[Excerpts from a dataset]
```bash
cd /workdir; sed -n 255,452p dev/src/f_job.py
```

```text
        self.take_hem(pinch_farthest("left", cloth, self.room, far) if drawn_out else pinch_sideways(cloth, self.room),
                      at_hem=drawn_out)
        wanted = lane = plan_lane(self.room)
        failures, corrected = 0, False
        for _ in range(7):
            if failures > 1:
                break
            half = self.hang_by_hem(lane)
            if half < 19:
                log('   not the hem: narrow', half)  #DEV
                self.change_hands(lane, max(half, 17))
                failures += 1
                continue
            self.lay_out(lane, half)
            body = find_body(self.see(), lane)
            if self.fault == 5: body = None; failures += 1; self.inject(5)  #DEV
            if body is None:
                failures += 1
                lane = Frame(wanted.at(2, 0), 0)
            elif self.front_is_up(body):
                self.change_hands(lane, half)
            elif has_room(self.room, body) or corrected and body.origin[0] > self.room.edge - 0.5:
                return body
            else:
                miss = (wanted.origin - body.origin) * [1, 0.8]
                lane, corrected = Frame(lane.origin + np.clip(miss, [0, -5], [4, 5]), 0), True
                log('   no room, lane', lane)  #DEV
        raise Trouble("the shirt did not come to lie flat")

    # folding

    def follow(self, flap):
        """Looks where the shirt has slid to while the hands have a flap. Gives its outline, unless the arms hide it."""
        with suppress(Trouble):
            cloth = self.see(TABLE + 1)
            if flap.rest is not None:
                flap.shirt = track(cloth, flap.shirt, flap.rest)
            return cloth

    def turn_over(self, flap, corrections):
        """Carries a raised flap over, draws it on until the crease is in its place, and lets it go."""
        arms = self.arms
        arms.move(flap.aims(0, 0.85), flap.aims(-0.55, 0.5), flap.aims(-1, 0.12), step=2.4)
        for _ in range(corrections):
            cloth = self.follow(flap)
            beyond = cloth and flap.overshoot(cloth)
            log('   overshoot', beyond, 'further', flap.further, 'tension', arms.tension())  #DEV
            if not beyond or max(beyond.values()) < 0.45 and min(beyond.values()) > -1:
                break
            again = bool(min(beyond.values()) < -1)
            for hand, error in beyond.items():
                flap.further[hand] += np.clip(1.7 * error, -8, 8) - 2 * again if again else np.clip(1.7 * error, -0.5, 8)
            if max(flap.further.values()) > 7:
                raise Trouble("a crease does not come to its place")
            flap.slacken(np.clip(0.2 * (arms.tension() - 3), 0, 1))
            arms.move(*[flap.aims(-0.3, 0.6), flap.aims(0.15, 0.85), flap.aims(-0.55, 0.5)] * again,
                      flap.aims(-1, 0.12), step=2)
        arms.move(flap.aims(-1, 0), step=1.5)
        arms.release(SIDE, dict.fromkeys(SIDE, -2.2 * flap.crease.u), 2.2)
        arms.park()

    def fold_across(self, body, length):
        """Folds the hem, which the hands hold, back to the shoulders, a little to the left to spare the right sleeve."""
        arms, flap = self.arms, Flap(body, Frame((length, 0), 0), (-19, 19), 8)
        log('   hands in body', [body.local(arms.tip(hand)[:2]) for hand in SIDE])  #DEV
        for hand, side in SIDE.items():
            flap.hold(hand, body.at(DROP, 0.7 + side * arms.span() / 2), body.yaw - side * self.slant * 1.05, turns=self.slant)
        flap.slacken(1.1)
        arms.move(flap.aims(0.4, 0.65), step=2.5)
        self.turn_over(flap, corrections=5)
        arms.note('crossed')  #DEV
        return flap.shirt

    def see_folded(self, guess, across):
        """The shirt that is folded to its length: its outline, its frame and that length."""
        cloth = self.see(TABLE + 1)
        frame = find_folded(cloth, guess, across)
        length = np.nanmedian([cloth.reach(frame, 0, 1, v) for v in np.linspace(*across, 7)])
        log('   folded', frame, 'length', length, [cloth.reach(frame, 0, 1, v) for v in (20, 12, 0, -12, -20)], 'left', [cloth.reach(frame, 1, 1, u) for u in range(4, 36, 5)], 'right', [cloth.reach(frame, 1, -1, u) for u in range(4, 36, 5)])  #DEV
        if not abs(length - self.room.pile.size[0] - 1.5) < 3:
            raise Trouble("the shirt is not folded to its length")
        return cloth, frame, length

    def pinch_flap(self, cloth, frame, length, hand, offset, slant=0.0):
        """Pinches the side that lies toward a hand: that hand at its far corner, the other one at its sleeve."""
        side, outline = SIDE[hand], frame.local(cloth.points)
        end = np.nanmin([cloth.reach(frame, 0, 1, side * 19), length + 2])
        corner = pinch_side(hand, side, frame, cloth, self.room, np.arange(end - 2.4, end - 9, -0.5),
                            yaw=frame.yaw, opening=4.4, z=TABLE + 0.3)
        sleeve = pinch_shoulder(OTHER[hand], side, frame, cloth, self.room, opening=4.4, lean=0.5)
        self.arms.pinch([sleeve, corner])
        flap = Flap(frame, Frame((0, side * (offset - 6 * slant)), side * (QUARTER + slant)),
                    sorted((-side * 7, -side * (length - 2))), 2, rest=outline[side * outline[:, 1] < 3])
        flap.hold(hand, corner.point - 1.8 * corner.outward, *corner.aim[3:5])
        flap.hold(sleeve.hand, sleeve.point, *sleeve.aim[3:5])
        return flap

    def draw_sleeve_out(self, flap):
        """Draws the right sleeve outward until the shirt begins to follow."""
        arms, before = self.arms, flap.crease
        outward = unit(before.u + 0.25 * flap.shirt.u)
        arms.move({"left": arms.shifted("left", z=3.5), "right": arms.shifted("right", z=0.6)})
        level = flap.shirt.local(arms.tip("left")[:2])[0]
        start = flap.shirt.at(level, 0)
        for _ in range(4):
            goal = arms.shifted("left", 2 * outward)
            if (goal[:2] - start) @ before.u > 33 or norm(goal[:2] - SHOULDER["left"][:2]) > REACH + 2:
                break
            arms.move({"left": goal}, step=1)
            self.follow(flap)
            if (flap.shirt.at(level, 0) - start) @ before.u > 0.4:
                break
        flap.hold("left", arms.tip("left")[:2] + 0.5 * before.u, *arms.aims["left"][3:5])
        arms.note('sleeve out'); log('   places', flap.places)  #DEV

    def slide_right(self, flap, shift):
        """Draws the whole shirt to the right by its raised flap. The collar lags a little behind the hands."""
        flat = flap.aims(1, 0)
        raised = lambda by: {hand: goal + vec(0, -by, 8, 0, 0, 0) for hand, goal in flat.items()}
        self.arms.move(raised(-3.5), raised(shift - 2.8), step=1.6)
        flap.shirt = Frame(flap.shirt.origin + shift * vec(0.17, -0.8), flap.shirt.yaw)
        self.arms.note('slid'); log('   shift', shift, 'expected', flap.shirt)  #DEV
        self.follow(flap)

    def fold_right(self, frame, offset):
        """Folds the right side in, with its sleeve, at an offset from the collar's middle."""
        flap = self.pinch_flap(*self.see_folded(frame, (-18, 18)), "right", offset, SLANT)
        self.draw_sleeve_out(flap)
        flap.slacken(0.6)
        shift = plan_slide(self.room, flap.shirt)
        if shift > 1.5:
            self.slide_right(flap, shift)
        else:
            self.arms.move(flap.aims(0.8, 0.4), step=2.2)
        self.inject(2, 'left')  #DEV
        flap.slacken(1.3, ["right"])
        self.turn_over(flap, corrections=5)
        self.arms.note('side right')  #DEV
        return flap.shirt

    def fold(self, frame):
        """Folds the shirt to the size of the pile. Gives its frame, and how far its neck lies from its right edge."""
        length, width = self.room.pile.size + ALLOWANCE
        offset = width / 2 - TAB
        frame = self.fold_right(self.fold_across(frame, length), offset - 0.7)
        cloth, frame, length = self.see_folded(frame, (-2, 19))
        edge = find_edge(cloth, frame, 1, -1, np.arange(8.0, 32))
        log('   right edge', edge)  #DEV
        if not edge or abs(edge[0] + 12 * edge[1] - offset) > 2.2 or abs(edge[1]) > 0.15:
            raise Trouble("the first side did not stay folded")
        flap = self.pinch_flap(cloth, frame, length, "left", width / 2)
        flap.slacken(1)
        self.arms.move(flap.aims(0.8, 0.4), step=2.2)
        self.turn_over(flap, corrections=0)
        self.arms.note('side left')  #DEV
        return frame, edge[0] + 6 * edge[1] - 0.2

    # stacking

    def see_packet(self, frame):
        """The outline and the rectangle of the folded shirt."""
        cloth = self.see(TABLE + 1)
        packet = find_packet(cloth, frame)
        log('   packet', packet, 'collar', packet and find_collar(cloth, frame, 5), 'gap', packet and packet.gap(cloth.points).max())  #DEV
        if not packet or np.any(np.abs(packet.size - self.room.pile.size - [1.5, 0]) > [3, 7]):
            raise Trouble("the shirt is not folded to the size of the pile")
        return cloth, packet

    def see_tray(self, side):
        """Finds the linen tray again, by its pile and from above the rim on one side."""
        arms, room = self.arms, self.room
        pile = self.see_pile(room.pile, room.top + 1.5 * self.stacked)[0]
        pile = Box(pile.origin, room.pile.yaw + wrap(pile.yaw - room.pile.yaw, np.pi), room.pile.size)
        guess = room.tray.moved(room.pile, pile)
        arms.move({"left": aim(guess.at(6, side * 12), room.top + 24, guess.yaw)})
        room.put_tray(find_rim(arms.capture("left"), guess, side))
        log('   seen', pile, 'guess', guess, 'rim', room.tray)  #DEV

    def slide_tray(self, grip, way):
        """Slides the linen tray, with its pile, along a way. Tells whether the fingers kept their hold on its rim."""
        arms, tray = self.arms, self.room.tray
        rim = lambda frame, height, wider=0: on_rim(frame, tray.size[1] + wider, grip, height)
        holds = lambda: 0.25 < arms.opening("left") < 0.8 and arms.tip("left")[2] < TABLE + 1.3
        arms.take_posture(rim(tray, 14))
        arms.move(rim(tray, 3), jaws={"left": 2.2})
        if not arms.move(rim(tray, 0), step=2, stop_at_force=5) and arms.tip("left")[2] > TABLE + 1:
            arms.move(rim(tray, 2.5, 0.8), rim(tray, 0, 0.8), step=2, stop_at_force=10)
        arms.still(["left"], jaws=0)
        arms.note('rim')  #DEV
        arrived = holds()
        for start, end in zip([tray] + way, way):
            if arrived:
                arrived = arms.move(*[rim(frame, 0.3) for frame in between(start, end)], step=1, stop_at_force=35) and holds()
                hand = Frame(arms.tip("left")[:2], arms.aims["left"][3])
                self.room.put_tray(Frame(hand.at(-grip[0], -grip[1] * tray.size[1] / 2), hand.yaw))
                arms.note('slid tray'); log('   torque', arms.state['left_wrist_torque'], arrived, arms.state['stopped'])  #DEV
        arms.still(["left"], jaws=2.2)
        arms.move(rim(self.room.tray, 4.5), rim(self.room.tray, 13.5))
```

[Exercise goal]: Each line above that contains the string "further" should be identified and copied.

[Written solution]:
            log('   overshoot', beyond, 'further', flap.further, 'tension', arms.tension())  #DEV
                flap.further[hand] += np.clip(1.7 * error, -8, 8) - 2 * again if again else np.clip(1.7 * error, -0.5, 8)
            if max(flap.further.values()) > 7:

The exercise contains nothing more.